We’re examining the role and value of cloud services brokers with an emphasis on small to medium-sized businesses (SMBs), regional businesses, and government, and looking for attaining the best results from a specialist cloud service brokerage role within these different types of organizations.
No two businesses have identical needs, and so specialized requirements need to be factored into the use of often commodity-type cloud services. An intermediary brokerage can help companies and government agencies make the best use of commodity and targeted IaaS clouds, and not fall prey to replacing an on-premises integration problem with a cloud complexity problem.
To learn more about the role and value of the specialist cloud services brokerage, we’re joined by Todd Lyle, President of Duncan, LLC, a cloud services brokerage in Ohio, and Kevin Jackson, the Founder and CEO of GovCloud Network in Northern Virginia. The discussion is moderated by me, Dana Gardner, Principal Analyst at Interarbor Solutions.
Here are some excerpts:
Gardner: How do we get regular companies to effectively start using these new cloud services?
Lyle: Through education. That’s our first step. The technology is clearly here, the three of us will agree. It’s been here for quite some time now. The beauty of it is that we’re able to extract bits and pieces for bundles, much like you get from your cell phone or your cable TV folks.
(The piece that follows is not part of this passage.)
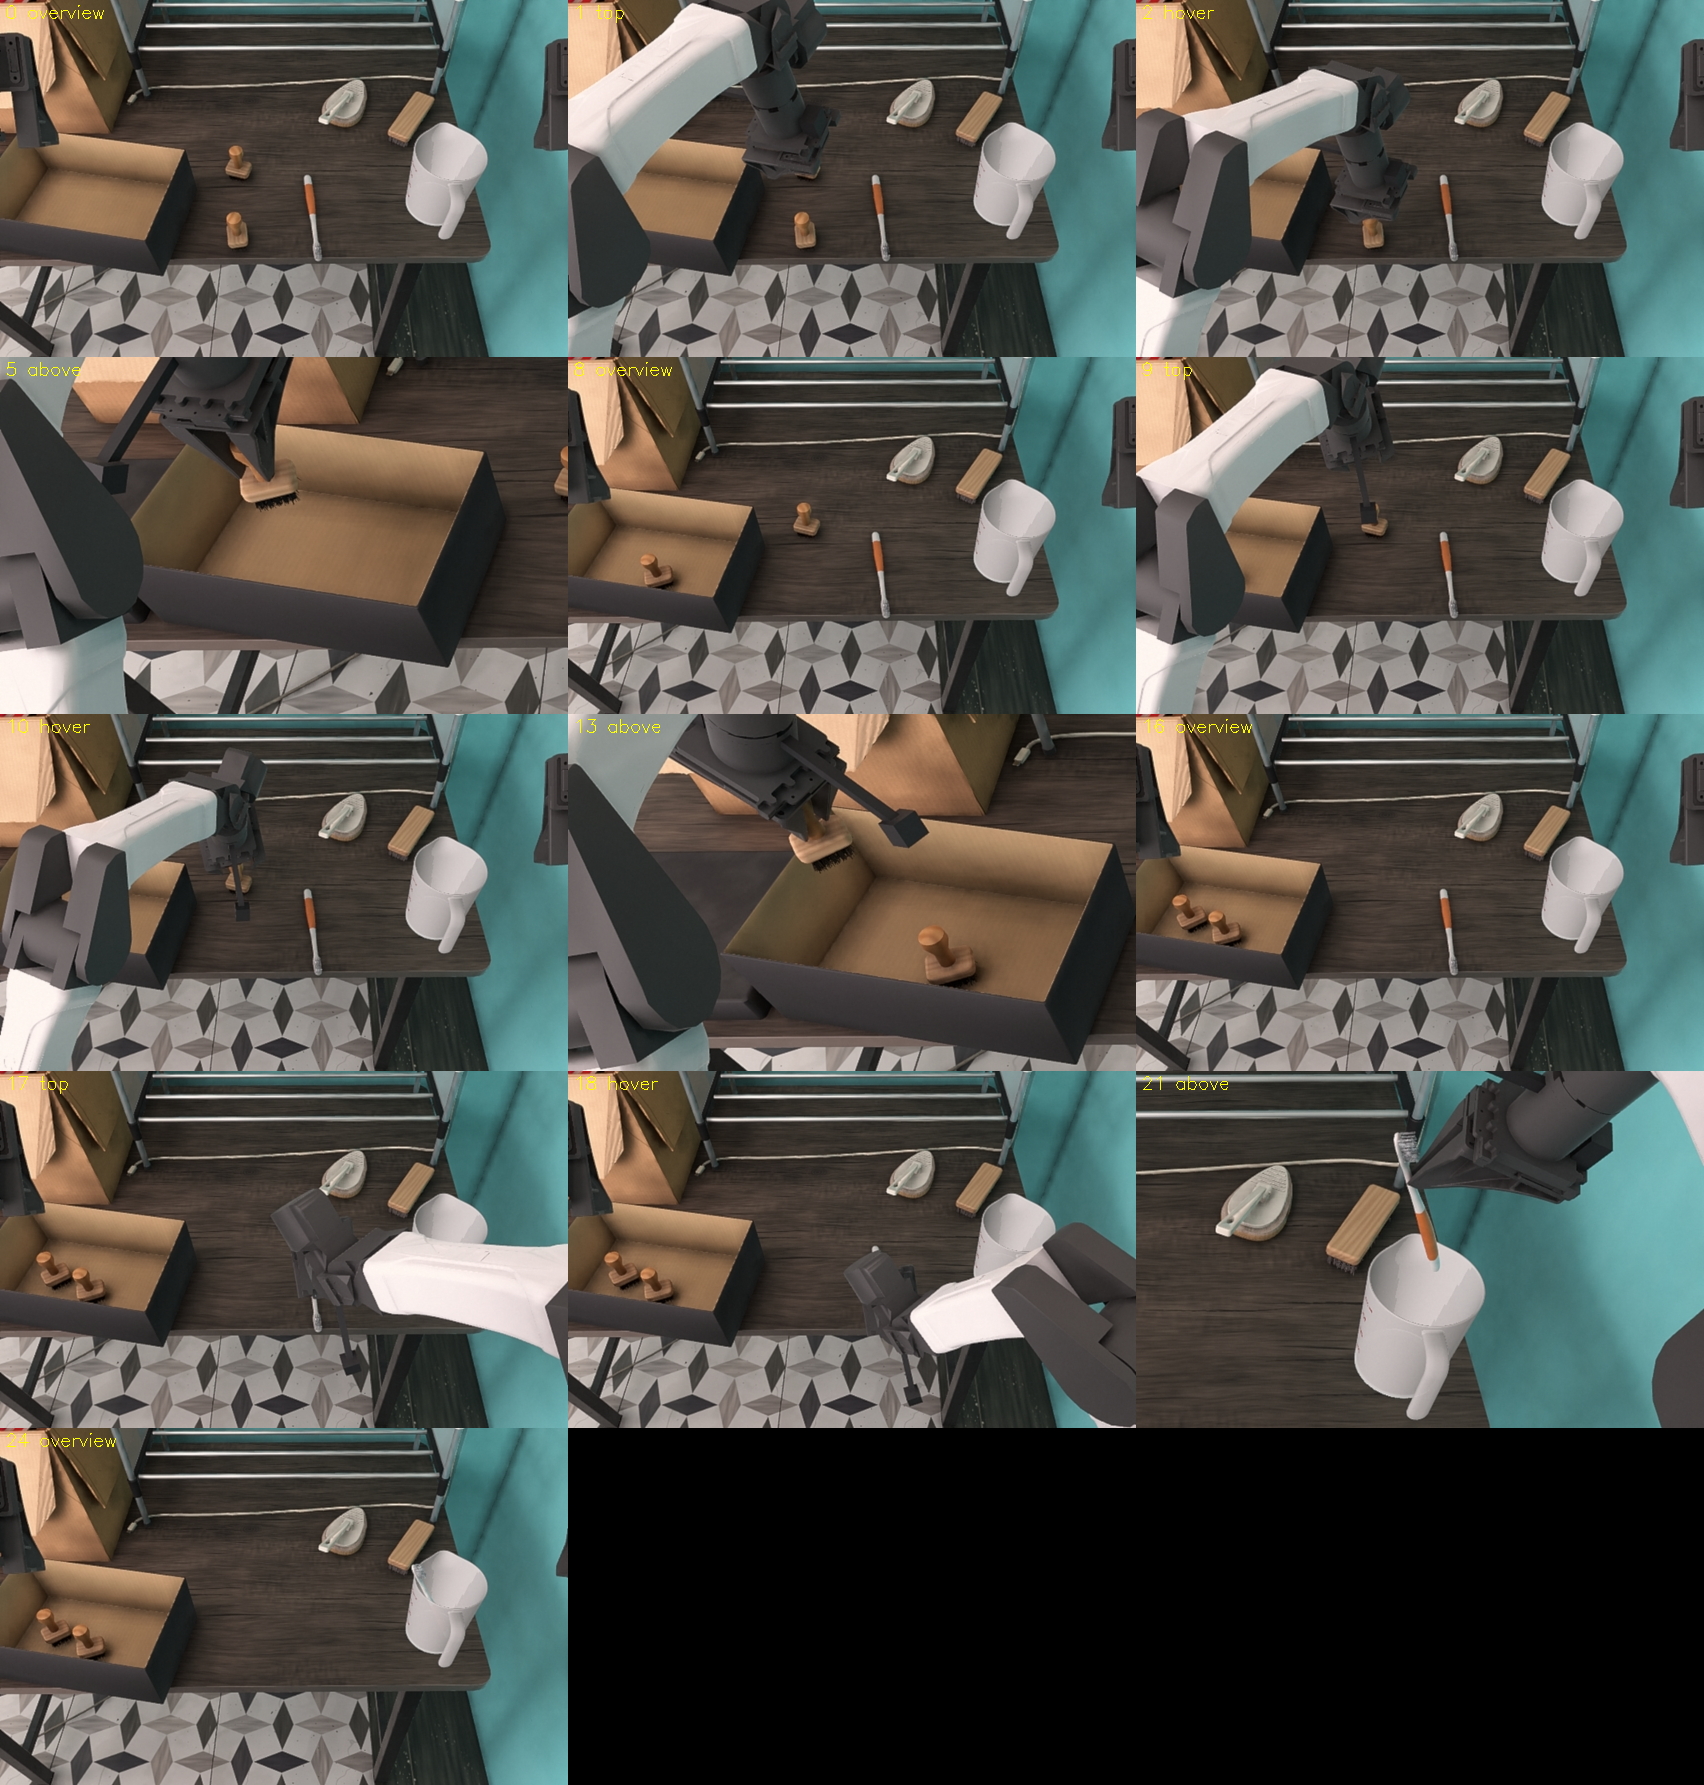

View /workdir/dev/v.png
You can pull those together through a cloud services brokerage.
So brokerage firms will go out and deal with the cloud services providers like Amazon, Rackspace, Dell, and those types of organizations. They bring the strengths of each of those organizations together and bundle them. Then, the consumer gets that on a monthly basis. It’s non-CAPEX, meaning there is no capital expenditure.
You’re renting these services. So you can expand and contract as necessary. To liken this to a utility environment, utility organizations that do electric and do power, you flip the switch on or turn the faucet on and off. It’s a metered service.
Learn more about Todd D. Lyle’s book,
“Grounding the Cloud: Basics and Brokerages,”
That’s where you’re going to get the largest return on your collective investment when you switch from a traditional IT environment on-premises, or even a private cloud, to the public cloud and the utility that this brings.
Gardner: Kevin you’re involved more with government agencies. They’ve been using IT for an awfully long time. How is the adjustment to cloud models for them? Is it easier, is it better, or is it just a different type of approach, and therefore requires only adjustment?
Jackson: Thank you for bringing that up. Yes, I’ve been focused on providing advanced IT to the federal market and Fortune 500 businesses for quite a while. The advent of cloud computing and cloud services brokerages is a double-edged sword. At once, it provides a much greater agility with respect to the ability to leverage information technology.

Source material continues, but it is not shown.